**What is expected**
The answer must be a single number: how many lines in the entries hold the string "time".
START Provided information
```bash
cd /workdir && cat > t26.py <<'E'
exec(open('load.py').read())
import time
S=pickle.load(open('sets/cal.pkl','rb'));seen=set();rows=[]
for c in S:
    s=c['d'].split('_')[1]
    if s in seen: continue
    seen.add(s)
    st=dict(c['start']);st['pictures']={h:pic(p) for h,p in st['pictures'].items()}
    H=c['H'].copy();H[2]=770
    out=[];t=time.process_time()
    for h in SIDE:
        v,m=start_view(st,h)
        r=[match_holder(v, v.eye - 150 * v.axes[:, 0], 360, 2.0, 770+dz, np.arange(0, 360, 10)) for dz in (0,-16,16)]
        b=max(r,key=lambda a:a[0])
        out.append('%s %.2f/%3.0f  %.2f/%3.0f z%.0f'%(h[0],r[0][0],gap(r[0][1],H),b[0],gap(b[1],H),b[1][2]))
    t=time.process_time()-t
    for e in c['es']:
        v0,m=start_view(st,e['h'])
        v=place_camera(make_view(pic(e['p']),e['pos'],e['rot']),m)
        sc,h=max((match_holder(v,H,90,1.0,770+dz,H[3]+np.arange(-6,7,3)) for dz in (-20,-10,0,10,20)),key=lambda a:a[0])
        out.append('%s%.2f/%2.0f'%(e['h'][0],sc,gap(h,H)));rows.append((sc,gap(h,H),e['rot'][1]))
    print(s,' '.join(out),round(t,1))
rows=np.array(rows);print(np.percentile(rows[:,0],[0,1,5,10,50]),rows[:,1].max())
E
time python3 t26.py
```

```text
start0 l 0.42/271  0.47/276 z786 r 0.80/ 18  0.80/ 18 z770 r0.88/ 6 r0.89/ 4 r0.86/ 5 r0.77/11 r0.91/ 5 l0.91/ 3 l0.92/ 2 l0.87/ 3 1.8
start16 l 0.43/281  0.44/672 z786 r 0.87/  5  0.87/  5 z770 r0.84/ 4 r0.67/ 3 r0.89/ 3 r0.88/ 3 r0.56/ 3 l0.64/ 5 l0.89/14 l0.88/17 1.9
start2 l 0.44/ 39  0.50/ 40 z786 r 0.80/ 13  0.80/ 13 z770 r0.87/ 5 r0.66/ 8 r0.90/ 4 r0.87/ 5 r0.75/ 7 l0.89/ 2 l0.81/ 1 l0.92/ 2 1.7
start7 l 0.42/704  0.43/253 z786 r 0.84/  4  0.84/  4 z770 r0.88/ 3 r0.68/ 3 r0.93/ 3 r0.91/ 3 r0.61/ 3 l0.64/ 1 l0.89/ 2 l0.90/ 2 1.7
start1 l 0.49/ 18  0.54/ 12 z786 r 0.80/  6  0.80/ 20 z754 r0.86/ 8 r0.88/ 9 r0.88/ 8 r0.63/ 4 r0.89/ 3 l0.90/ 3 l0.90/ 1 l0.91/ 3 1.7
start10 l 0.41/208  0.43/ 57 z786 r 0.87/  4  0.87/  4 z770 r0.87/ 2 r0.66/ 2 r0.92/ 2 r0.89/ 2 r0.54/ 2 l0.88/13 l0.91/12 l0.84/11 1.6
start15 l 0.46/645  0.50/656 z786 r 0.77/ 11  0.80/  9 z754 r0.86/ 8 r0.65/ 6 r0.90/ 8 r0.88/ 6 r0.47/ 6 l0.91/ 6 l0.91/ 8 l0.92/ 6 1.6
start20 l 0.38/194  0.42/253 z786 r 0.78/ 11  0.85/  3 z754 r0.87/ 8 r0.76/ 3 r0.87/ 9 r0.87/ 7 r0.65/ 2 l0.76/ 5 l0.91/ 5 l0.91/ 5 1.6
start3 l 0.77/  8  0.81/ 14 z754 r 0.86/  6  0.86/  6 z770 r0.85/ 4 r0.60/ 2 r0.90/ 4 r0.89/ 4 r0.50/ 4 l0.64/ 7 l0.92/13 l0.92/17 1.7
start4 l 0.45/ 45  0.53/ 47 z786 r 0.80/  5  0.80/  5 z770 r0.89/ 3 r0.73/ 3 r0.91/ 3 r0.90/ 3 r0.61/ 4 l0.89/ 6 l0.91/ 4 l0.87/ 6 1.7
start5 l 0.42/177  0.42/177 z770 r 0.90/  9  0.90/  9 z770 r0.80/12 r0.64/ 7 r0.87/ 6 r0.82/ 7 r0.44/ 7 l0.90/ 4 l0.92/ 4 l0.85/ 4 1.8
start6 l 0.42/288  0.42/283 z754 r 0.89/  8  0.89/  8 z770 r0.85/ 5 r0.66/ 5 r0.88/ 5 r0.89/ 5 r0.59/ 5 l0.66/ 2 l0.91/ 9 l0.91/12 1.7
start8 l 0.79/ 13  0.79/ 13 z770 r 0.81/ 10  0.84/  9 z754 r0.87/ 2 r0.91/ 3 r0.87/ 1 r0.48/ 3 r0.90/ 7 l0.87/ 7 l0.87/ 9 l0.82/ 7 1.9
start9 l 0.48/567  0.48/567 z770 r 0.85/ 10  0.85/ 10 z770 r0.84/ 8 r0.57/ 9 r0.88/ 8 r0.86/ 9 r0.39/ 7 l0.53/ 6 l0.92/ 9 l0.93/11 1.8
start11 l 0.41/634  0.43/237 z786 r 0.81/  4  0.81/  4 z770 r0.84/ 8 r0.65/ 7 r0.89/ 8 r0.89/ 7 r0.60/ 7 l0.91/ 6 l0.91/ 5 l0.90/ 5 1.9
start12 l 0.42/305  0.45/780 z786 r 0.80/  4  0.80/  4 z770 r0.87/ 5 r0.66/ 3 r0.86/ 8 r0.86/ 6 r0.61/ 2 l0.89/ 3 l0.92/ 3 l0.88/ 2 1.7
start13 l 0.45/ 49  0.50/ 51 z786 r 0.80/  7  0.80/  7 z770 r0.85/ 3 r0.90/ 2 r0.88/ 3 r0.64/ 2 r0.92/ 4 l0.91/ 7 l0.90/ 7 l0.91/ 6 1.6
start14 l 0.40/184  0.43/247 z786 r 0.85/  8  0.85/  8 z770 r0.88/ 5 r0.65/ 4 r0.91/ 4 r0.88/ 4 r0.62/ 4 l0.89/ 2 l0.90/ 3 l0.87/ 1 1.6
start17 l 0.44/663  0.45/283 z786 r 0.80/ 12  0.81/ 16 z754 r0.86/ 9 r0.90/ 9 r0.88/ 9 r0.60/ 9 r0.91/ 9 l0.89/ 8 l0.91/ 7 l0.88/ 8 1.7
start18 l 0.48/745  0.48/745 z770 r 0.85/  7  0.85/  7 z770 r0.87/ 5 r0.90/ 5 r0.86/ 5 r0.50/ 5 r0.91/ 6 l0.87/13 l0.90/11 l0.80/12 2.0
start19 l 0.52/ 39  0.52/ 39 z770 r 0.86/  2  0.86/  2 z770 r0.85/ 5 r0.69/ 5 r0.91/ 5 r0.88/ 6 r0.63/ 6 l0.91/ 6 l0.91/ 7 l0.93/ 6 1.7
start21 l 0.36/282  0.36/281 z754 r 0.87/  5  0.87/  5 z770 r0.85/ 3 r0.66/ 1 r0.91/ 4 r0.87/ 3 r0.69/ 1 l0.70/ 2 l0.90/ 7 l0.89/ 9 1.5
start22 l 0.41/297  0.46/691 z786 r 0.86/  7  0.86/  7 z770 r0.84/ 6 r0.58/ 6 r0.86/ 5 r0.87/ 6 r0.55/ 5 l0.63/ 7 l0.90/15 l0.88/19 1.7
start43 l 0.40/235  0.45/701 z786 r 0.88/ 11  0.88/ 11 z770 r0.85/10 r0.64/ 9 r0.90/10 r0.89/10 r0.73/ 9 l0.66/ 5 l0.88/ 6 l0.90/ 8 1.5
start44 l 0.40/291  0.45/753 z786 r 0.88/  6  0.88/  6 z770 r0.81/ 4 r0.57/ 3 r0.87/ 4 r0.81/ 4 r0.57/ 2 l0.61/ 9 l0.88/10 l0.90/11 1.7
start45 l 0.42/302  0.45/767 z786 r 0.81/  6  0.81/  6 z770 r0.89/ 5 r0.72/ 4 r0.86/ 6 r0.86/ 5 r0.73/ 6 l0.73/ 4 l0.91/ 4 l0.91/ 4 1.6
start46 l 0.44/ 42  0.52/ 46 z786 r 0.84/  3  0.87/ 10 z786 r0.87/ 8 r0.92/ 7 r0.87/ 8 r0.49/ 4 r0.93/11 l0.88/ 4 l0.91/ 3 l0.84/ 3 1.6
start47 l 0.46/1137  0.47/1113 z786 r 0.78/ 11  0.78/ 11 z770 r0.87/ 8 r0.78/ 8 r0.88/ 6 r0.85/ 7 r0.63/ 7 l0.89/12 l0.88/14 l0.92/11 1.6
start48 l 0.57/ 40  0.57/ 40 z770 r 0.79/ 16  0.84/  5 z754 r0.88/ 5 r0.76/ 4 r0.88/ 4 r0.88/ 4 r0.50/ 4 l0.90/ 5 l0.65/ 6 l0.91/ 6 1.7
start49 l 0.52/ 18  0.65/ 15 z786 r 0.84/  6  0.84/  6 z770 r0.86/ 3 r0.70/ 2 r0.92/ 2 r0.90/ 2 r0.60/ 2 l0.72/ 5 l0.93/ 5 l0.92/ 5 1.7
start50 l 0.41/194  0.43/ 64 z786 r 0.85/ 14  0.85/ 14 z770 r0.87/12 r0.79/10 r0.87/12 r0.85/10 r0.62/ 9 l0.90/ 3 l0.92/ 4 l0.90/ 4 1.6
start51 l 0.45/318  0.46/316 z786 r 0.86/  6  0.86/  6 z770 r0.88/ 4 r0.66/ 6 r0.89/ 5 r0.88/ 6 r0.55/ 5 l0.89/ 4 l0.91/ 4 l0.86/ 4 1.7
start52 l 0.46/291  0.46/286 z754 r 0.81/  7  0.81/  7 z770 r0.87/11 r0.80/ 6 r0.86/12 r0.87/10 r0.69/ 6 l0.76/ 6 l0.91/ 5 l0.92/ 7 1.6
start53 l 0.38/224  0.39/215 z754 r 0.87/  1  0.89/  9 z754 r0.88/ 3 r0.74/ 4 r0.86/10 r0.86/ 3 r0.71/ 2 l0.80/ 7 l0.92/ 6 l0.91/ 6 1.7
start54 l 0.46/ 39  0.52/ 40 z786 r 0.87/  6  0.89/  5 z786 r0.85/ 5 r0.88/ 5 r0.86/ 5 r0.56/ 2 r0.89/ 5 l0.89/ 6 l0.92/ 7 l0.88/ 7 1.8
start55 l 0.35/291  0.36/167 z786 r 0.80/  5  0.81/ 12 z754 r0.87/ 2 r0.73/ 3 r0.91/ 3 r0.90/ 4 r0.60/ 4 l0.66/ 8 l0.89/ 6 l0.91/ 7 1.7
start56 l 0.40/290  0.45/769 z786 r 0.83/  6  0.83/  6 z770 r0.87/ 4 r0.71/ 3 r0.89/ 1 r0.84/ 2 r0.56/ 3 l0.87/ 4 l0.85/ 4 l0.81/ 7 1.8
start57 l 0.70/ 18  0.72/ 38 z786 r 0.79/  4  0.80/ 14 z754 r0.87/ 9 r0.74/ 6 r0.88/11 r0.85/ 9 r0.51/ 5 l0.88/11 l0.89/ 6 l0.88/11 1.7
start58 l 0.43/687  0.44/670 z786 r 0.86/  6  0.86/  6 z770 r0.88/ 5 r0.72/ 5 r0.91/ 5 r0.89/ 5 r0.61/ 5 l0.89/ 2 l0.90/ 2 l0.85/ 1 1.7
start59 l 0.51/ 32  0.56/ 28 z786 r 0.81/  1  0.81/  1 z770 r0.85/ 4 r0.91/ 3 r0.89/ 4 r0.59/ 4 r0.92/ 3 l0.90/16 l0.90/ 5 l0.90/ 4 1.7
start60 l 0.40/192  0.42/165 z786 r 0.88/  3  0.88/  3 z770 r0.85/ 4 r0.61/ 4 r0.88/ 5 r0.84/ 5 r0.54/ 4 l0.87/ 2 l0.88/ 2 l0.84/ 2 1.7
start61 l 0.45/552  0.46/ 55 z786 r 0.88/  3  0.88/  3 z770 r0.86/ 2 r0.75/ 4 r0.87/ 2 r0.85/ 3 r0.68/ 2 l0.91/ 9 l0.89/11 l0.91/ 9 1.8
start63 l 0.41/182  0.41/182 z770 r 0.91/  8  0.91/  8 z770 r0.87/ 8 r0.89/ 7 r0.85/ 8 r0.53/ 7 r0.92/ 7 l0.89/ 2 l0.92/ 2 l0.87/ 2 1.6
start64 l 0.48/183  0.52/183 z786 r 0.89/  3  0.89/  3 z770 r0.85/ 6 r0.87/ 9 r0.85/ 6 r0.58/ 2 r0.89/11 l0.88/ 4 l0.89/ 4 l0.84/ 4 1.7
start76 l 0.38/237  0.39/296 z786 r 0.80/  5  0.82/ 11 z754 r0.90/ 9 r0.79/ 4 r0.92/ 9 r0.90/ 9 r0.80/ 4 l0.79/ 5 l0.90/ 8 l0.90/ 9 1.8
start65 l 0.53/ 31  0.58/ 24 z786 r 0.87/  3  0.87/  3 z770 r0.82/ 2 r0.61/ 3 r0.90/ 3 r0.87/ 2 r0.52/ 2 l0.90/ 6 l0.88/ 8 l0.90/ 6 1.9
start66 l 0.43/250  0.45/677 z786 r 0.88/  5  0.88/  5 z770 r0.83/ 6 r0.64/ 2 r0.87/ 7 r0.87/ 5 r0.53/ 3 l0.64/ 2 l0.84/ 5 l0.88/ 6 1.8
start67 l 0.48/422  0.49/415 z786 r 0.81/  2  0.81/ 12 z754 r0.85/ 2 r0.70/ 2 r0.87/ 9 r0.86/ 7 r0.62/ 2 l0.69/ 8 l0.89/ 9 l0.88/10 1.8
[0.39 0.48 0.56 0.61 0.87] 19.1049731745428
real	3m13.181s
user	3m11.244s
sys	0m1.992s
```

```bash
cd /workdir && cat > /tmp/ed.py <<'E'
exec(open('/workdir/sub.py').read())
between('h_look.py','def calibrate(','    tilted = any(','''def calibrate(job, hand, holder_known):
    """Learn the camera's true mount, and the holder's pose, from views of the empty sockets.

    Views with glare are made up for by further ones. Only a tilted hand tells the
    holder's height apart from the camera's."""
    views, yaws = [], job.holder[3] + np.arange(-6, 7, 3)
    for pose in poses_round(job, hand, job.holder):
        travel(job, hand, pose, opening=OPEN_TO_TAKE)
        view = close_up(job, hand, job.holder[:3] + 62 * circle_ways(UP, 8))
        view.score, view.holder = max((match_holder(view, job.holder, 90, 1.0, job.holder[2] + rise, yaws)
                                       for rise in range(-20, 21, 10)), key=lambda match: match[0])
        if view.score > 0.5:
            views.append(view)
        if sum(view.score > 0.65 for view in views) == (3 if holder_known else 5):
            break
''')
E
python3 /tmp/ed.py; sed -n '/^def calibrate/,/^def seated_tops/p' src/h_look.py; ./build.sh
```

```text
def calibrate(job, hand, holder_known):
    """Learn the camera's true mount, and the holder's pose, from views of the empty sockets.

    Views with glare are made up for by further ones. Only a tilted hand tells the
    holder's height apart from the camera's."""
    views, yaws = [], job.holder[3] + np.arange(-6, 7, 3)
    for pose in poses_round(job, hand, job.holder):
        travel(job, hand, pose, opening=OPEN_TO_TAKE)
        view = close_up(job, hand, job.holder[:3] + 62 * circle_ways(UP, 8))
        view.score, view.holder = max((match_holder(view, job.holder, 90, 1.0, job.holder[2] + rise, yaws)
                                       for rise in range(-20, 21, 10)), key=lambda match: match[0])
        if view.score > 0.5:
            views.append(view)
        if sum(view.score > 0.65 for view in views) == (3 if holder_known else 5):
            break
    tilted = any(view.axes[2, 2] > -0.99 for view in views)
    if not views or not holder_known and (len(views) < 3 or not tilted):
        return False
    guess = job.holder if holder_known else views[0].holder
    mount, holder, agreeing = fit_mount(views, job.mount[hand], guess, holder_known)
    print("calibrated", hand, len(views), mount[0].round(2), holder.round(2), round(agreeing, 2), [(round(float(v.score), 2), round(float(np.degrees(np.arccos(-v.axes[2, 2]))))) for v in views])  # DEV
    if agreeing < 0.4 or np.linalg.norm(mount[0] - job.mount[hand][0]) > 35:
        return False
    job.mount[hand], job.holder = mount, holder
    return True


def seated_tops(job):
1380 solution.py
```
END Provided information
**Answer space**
4